Assess prediction

A comparison of facts and forecasts help you asses prediction. You can build a report in the myTracker interface and calculate the weighted average error as described below.

We recommend assessing dimensions that you usually use. So you get an accurate assessment of decisions taken, find dimensions with serious fluctuations, and know weak spots of predictive models.

Comparison report

Build a comparison report in myTracker:

  1. In the Constructor select a report period, for which you have factual data.
  2. Add predictive and factual metrics, for example, LTV Prediction 1m and LTV 1m, and press the Calculate button. The report will be built.
  3. Open graph on the button in the table head. In the Compare with field select metrics for comparison: LTV Prediction 1m for LTV 1m and vice versa.

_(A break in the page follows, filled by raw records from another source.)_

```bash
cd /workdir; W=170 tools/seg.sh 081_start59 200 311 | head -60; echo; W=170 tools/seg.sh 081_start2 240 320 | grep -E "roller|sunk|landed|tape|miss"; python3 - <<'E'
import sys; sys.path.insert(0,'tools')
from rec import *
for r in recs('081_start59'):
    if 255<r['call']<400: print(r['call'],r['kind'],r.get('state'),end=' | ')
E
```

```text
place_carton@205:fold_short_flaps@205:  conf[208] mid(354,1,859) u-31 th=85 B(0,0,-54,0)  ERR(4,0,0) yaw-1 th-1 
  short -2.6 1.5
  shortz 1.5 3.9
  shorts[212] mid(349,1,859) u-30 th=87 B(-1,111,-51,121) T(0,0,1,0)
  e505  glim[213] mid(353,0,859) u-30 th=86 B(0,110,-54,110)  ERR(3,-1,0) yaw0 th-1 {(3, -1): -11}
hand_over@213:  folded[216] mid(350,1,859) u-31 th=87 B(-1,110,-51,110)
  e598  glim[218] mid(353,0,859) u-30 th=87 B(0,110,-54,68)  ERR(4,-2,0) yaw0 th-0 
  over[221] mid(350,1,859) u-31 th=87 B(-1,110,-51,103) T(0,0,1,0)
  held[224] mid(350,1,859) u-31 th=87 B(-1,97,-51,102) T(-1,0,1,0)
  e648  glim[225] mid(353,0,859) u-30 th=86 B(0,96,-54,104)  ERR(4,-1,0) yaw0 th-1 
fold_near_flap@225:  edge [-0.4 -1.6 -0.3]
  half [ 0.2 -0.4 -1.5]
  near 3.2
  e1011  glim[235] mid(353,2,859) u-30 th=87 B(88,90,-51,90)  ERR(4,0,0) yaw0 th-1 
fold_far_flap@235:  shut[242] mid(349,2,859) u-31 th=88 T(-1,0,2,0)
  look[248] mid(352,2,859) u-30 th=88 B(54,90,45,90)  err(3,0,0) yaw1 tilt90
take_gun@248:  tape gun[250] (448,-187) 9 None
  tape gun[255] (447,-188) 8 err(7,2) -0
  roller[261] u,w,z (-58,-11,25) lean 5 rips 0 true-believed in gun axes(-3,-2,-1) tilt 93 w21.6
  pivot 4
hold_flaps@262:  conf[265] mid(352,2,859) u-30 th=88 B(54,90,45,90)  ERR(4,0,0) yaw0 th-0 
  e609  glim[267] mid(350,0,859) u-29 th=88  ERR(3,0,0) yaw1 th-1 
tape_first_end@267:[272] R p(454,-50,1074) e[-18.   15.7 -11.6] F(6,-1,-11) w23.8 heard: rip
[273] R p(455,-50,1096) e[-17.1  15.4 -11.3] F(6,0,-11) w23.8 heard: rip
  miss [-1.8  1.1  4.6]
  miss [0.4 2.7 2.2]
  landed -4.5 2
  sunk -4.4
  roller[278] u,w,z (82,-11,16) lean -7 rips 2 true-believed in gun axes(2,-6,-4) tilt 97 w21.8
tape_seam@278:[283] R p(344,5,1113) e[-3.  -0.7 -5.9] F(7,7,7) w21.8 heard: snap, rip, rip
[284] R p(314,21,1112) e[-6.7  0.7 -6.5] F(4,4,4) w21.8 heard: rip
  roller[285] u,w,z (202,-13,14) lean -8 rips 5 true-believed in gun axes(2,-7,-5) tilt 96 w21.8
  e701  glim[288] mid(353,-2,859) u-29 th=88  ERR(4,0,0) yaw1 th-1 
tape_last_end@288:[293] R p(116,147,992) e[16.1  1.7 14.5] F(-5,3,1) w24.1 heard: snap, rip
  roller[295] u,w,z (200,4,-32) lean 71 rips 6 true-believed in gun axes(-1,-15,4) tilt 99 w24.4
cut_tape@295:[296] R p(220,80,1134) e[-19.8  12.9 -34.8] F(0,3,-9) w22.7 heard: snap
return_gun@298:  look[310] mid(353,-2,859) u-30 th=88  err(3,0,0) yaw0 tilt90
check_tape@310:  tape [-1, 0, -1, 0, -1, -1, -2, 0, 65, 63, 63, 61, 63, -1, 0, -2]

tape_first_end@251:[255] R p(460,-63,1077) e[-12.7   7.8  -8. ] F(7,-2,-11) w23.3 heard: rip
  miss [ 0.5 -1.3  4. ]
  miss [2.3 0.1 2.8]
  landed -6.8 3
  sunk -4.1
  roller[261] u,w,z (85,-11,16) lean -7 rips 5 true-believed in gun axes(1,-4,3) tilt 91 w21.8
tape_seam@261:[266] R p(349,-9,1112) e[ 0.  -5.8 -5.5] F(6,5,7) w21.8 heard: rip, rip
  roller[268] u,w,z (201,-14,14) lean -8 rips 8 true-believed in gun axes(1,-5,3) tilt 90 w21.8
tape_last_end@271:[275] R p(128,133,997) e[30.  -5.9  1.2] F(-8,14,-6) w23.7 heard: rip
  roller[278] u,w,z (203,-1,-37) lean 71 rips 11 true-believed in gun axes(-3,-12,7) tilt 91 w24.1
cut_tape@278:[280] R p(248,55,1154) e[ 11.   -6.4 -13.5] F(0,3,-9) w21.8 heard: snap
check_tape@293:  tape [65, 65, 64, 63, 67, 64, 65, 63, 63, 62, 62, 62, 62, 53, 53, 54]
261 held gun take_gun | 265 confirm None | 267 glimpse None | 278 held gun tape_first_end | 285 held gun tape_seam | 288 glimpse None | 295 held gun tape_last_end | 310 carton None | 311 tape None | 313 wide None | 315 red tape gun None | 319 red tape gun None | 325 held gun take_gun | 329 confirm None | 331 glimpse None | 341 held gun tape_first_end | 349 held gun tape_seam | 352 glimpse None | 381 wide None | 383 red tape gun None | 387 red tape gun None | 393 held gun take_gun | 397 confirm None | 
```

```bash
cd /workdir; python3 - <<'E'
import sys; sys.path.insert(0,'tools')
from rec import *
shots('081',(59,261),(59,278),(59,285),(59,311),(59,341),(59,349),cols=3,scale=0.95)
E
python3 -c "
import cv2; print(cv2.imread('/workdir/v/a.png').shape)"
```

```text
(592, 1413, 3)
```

Add the dimension or filter Revenue type to assess an LTV forecast for in-app purchases, subscriptions, in-app ads, and custom revenue.

Calc the weighted average error for LTV prediction

LTV prediction models can operate with wrong data — game and app mechanics are often changed which influences user behavior and lead to prediction errors. But knowing the historical error, you can be more confident in prediction and can choose the forecast horizon for your current strategy.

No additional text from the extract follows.